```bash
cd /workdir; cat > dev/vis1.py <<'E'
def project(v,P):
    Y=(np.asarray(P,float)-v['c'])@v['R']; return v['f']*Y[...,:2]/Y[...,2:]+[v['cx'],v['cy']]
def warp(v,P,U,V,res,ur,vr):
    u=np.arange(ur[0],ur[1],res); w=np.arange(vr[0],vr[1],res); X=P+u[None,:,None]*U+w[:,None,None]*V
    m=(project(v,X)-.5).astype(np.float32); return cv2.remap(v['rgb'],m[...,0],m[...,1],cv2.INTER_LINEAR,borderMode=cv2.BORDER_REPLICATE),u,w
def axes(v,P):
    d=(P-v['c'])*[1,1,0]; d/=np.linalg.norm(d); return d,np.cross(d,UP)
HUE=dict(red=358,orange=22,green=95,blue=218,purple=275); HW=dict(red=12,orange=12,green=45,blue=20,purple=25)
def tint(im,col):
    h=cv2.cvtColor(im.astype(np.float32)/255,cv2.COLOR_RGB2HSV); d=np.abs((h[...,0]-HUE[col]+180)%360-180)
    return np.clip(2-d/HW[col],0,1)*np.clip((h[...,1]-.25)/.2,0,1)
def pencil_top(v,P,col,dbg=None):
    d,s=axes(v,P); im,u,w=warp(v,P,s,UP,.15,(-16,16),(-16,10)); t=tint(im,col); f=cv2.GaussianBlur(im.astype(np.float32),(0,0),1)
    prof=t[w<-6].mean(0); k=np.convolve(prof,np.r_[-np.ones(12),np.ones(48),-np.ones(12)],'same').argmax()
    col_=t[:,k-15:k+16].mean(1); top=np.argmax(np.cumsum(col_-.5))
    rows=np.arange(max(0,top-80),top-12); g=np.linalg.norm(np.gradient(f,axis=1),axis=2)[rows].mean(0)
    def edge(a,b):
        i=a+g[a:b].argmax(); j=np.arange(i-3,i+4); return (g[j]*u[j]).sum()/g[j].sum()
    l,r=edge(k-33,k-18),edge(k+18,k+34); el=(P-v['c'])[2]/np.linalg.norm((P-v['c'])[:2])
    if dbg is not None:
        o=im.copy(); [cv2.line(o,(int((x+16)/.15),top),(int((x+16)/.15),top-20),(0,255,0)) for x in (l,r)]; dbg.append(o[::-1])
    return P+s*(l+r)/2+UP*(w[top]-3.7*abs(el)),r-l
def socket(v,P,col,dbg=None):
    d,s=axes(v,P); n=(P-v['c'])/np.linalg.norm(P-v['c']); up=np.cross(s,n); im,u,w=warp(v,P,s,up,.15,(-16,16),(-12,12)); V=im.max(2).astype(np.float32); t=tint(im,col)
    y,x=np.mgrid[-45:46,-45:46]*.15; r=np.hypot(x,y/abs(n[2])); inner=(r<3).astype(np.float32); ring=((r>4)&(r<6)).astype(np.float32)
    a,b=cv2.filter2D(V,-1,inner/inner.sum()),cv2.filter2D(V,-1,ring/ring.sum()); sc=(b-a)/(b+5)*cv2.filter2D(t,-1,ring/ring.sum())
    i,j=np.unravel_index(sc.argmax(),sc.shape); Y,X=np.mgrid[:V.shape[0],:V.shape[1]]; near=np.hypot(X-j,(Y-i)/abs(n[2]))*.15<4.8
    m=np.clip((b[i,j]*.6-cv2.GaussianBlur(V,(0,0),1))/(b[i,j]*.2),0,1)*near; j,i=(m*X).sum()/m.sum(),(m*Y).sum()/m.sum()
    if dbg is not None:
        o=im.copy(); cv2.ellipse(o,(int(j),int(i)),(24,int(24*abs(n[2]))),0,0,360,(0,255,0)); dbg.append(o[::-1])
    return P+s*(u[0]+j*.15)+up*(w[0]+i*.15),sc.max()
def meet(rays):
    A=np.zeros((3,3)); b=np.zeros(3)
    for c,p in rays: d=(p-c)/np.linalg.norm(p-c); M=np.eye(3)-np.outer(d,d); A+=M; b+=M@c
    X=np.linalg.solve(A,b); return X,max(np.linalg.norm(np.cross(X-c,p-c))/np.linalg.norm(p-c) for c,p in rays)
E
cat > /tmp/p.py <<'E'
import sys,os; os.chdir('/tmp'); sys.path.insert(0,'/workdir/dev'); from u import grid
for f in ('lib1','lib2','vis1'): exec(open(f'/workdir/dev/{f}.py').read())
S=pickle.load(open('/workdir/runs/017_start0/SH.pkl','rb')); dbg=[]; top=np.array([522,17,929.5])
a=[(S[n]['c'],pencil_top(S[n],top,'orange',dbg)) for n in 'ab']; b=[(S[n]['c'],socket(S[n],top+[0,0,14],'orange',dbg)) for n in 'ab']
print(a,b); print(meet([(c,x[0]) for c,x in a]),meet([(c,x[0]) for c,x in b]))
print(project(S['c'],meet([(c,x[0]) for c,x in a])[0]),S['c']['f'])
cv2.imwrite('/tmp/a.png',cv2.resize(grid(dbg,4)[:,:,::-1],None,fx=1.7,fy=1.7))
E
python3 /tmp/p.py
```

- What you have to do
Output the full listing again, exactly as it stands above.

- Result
```bash
cd /workdir; cat > dev/vis1.py <<'E'
def project(v,P):
    Y=(np.asarray(P,float)-v['c'])@v['R']; return v['f']*Y[...,:2]/Y[...,2:]+[v['cx'],v['cy']]
def warp(v,P,U,V,res,ur,vr):
    u=np.arange(ur[0],ur[1],res); w=np.arange(vr[0],vr[1],res); X=P+u[None,:,None]*U+w[:,None,None]*V
    m=(project(v,X)-.5).astype(np.float32); return cv2.remap(v['rgb'],m[...,0],m[...,1],cv2.INTER_LINEAR,borderMode=cv2.BORDER_REPLICATE),u,w
def axes(v,P):
    d=(P-v['c'])*[1,1,0]; d/=np.linalg.norm(d); return d,np.cross(d,UP)
HUE=dict(red=358,orange=22,green=95,blue=218,purple=275); HW=dict(red=12,orange=12,green=45,blue=20,purple=25)
def tint(im,col):
    h=cv2.cvtColor(im.astype(np.float32)/255,cv2.COLOR_RGB2HSV); d=np.abs((h[...,0]-HUE[col]+180)%360-180)
    return np.clip(2-d/HW[col],0,1)*np.clip((h[...,1]-.25)/.2,0,1)
def pencil_top(v,P,col,dbg=None):
    d,s=axes(v,P); im,u,w=warp(v,P,s,UP,.15,(-16,16),(-16,10)); t=tint(im,col); f=cv2.GaussianBlur(im.astype(np.float32),(0,0),1)
    prof=t[w<-6].mean(0); k=np.convolve(prof,np.r_[-np.ones(12),np.ones(48),-np.ones(12)],'same').argmax()
    col_=t[:,k-15:k+16].mean(1); top=np.argmax(np.cumsum(col_-.5))
    rows=np.arange(max(0,top-80),top-12); g=np.linalg.norm(np.gradient(f,axis=1),axis=2)[rows].mean(0)
    def edge(a,b):
        i=a+g[a:b].argmax(); j=np.arange(i-3,i+4); return (g[j]*u[j]).sum()/g[j].sum()
    l,r=edge(k-33,k-18),edge(k+18,k+34); el=(P-v['c'])[2]/np.linalg.norm((P-v['c'])[:2])
    if dbg is not None:
        o=im.copy(); [cv2.line(o,(int((x+16)/.15),top),(int((x+16)/.15),top-20),(0,255,0)) for x in (l,r)]; dbg.append(o[::-1])
    return P+s*(l+r)/2+UP*(w[top]-3.7*abs(el)),r-l
def socket(v,P,col,dbg=None):
    d,s=axes(v,P); n=(P-v['c'])/np.linalg.norm(P-v['c']); up=np.cross(s,n); im,u,w=warp(v,P,s,up,.15,(-16,16),(-12,12)); V=im.max(2).astype(np.float32); t=tint(im,col)
    y,x=np.mgrid[-45:46,-45:46]*.15; r=np.hypot(x,y/abs(n[2])); inner=(r<3).astype(np.float32); ring=((r>4)&(r<6)).astype(np.float32)
    a,b=cv2.filter2D(V,-1,inner/inner.sum()),cv2.filter2D(V,-1,ring/ring.sum()); sc=(b-a)/(b+5)*cv2.filter2D(t,-1,ring/ring.sum())
    i,j=np.unravel_index(sc.argmax(),sc.shape); Y,X=np.mgrid[:V.shape[0],:V.shape[1]]; near=np.hypot(X-j,(Y-i)/abs(n[2]))*.15<4.8
    m=np.clip((b[i,j]*.6-cv2.GaussianBlur(V,(0,0),1))/(b[i,j]*.2),0,1)*near; j,i=(m*X).sum()/m.sum(),(m*Y).sum()/m.sum()
    if dbg is not None:
        o=im.copy(); cv2.ellipse(o,(int(j),int(i)),(24,int(24*abs(n[2]))),0,0,360,(0,255,0)); dbg.append(o[::-1])
    return P+s*(u[0]+j*.15)+up*(w[0]+i*.15),sc.max()
def meet(rays):
    A=np.zeros((3,3)); b=np.zeros(3)
    for c,p in rays: d=(p-c)/np.linalg.norm(p-c); M=np.eye(3)-np.outer(d,d); A+=M; b+=M@c
    X=np.linalg.solve(A,b); return X,max(np.linalg.norm(np.cross(X-c,p-c))/np.linalg.norm(p-c) for c,p in rays)
E
cat > /tmp/p.py <<'E'
import sys,os; os.chdir('/tmp'); sys.path.insert(0,'/workdir/dev'); from u import grid
for f in ('lib1','lib2','vis1'): exec(open(f'/workdir/dev/{f}.py').read())
S=pickle.load(open('/workdir/runs/017_start0/SH.pkl','rb')); dbg=[]; top=np.array([522,17,929.5])
a=[(S[n]['c'],pencil_top(S[n],top,'orange',dbg)) for n in 'ab']; b=[(S[n]['c'],socket(S[n],top+[0,0,14],'orange',dbg)) for n in 'ab']
print(a,b); print(meet([(c,x[0]) for c,x in a]),meet([(c,x[0]) for c,x in b]))
print(project(S['c'],meet([(c,x[0]) for c,x in a])[0]),S['c']['f'])
cv2.imwrite('/tmp/a.png',cv2.resize(grid(dbg,4)[:,:,::-1],None,fx=1.7,fy=1.7))
E
python3 /tmp/p.py
```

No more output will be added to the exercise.